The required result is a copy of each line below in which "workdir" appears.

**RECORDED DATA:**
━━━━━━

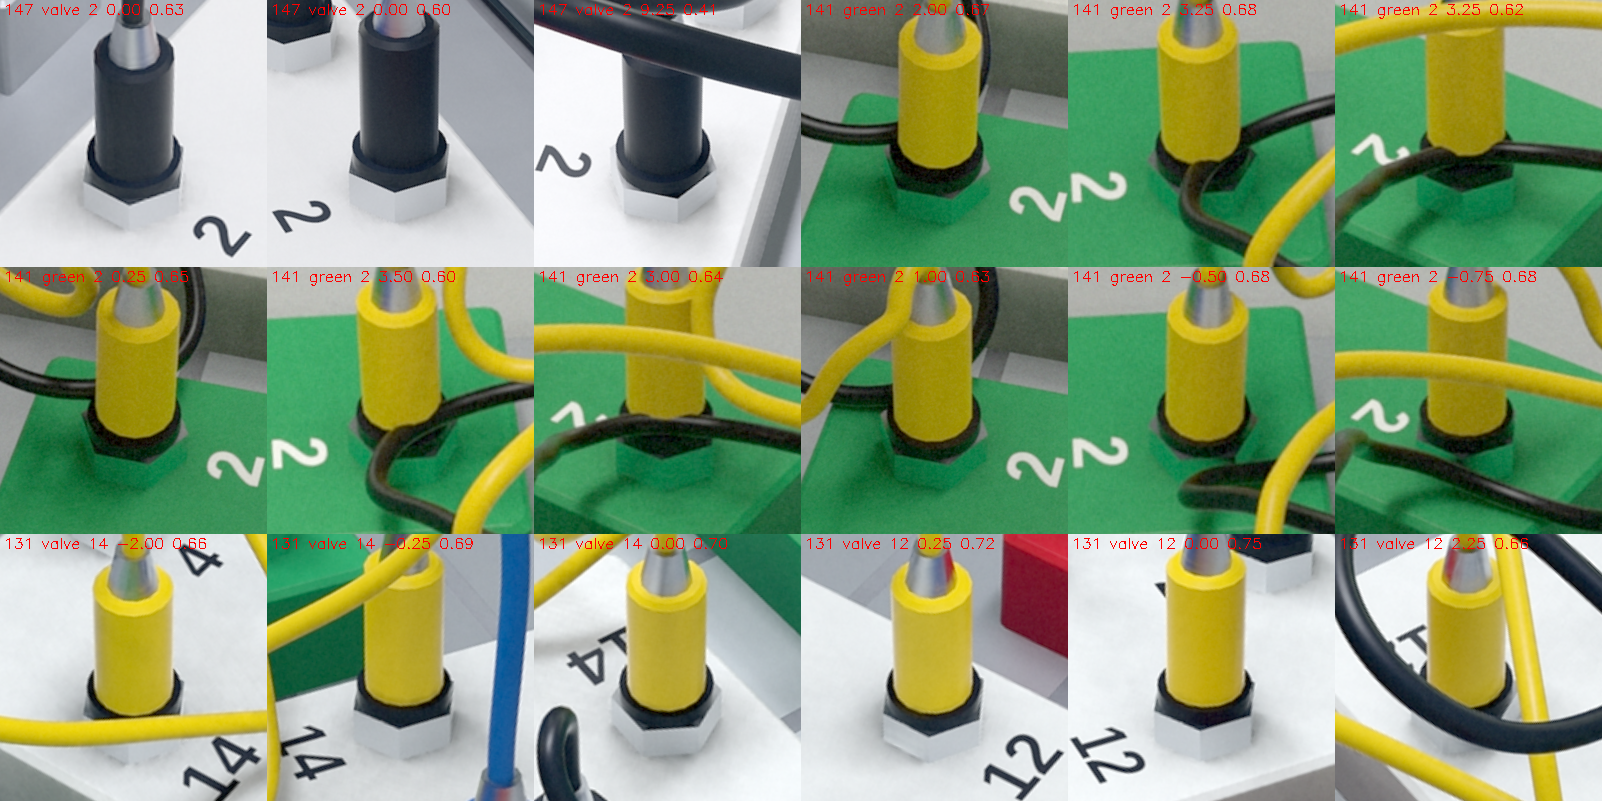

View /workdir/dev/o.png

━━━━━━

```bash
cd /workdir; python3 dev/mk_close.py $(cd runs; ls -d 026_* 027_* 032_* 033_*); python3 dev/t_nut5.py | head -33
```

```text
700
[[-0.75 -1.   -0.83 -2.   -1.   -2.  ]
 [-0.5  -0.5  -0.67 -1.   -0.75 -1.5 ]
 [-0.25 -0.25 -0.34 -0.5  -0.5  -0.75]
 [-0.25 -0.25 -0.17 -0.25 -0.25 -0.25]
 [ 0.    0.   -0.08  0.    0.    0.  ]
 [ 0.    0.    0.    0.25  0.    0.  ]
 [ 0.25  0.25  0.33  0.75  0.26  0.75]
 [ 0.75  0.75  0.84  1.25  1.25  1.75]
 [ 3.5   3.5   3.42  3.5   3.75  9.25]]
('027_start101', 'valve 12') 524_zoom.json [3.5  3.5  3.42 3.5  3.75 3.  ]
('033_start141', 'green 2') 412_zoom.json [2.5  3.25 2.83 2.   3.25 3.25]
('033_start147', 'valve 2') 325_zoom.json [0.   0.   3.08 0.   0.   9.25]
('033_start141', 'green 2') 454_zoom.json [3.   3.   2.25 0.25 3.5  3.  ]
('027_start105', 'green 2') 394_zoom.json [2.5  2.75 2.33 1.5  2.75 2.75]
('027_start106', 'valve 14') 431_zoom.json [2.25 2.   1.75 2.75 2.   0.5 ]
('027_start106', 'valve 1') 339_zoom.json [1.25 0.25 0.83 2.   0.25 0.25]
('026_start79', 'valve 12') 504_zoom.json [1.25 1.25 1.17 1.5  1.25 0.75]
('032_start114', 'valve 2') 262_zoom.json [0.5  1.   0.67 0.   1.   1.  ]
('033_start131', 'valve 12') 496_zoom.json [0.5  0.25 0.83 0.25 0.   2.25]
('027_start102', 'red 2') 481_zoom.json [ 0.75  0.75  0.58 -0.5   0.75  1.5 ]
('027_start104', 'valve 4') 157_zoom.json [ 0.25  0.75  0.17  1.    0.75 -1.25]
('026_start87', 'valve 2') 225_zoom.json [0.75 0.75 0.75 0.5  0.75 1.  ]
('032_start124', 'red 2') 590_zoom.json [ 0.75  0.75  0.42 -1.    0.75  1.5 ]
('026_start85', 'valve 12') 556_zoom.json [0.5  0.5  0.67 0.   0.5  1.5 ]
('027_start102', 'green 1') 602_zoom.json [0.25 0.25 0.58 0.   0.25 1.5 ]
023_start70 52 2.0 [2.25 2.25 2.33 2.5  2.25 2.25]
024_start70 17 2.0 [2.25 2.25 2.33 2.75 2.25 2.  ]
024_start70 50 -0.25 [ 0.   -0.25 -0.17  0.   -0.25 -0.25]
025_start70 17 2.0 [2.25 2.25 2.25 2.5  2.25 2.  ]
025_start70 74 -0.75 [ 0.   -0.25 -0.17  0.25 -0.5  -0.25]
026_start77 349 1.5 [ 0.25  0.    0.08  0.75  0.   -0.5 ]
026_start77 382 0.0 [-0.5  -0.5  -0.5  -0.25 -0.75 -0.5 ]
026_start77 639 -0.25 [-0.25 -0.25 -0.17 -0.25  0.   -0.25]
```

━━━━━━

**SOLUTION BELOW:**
View /workdir/dev/o.png
cd /workdir; python3 dev/mk_close.py $(cd runs; ls -d 026_* 027_* 032_* 033_*); python3 dev/t_nut5.py | head -33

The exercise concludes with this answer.